Janet looks really interesting. Especially with how easy to embed it is.
If I understand it correctly creating DSLs in it should also be very easy with its macro and PEG feature?
Writing DSLs is very easy, and fun! The PEG grammars are very elegant to build up. I wrote a language for programmatic recipes (think scaling, unit conversion, etc) with it and it was a delight. I'd provide an example but I haven't taken the time to write a README so I haven't published it publicly yet.
Hey that's cool. Are you willing to instead share an example snippet of what the DSL itself looks like?
Here's an excerpt (which is in a map passed to peg/compile) for numeric parsing:
:nonzero-int (* (range "19") (any (range "09")))
:int (+ "0" :nonzero-int)
:decimal (cmt (* (? (<- :int)) "." (<- (some (range "09")))) ,parse-decimal)
:fraction (cmt (\* (? (\* (number :nonzero-int) :s+)) (number :nonzero-int)
"/" (number :nonzero-int)) ,parse-fraction)
:integer (cmt (number :nonzero-int) ,parse-integer)
:num (+ :decimal :fraction :integer)
I'm pretty new to it, but from what I've seen the answer is yes. And while I haven't wrote any macros yet I think PEGs are fantastic, and sooo readable. Their website has an example PEG to read Janet source - https://janet-lang.org/docs/syntax.html#Grammar
Embedding is really easy, as is writing c modules. You can link shared, or use an amalgamated c file. Check out https://janet-lang.org/capi/embedding.html
Honestly I'm having just as much fun learning Janet as I am writing C modules and embeddings; Janet all the things!
It's an incredible lua replacement for embedding.

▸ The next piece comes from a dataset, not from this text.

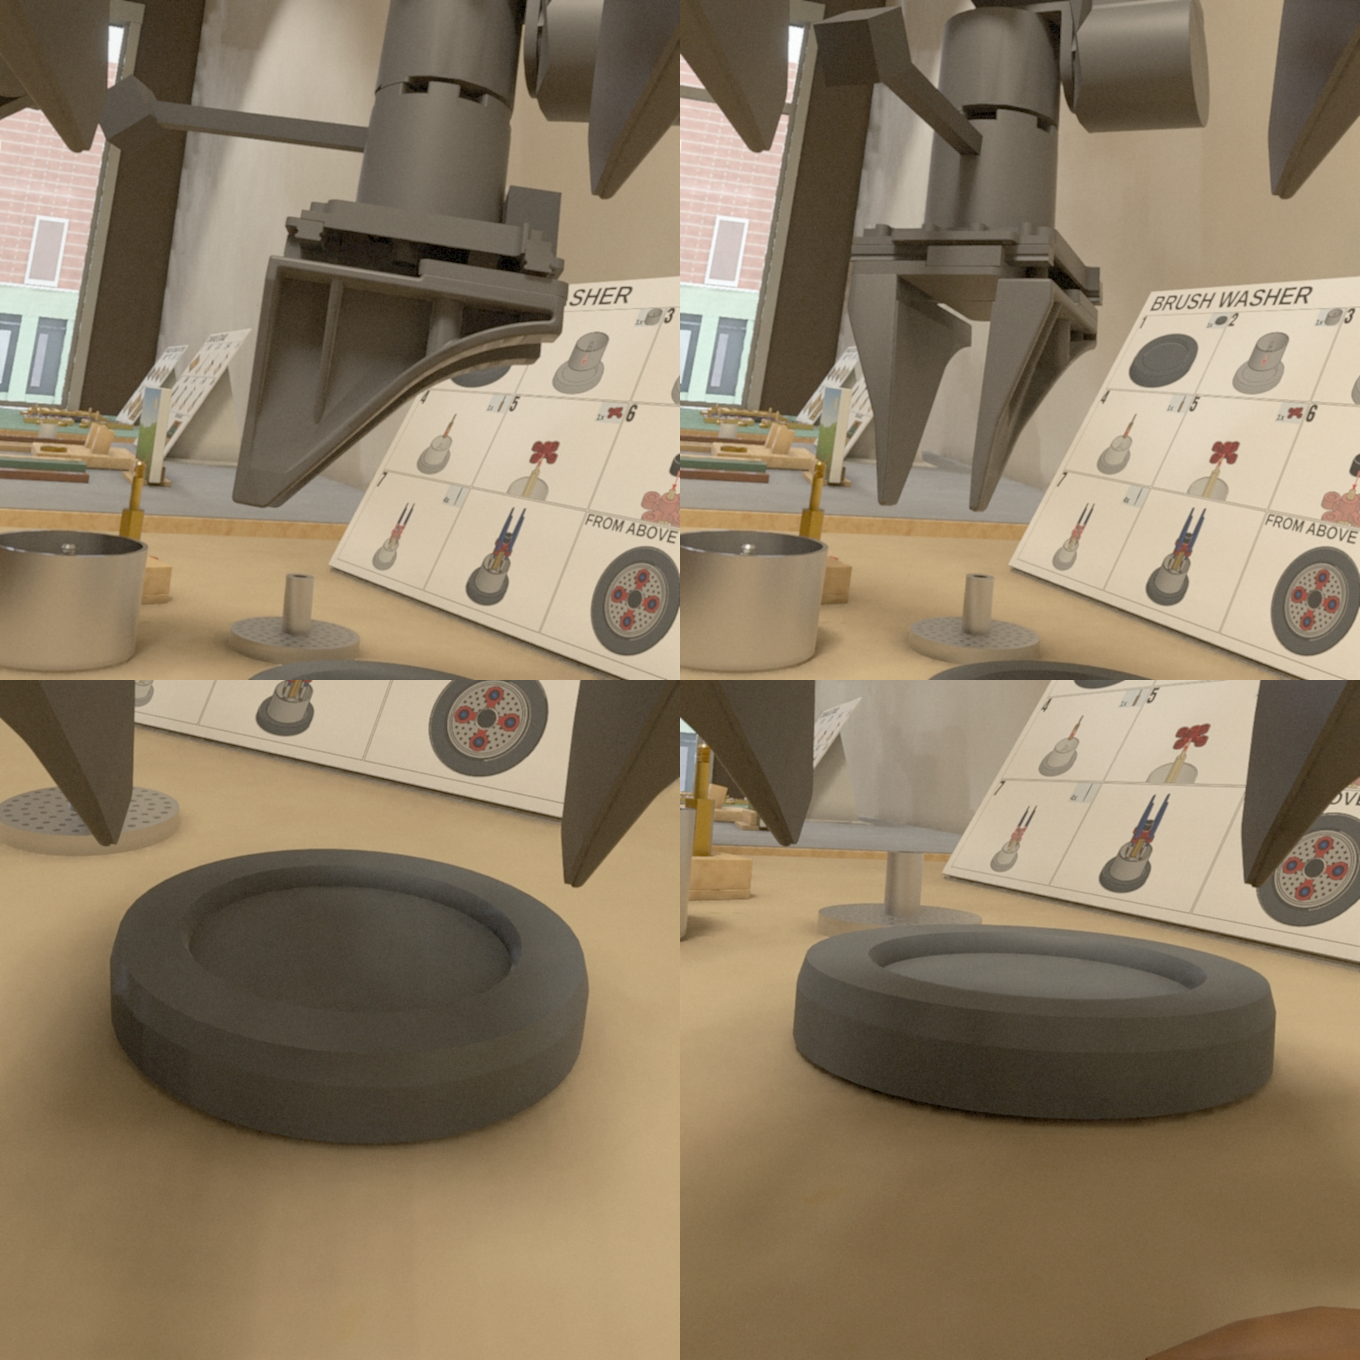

A lot of the time for an embedded scripting language you're defining a DSL which bare lua is fairly poorly suited to. And you lose the tininess and simplicity of the embedding if you're having to cram PCRE and shit in there too.
Janet basically just copies lua's C interop because it's the best part of lua. And then with PEGs and a solid macro system you're in a much better position for scripting, or defining a scripting environment, or a configuration DSL, or whatever you wanted a non-C language for.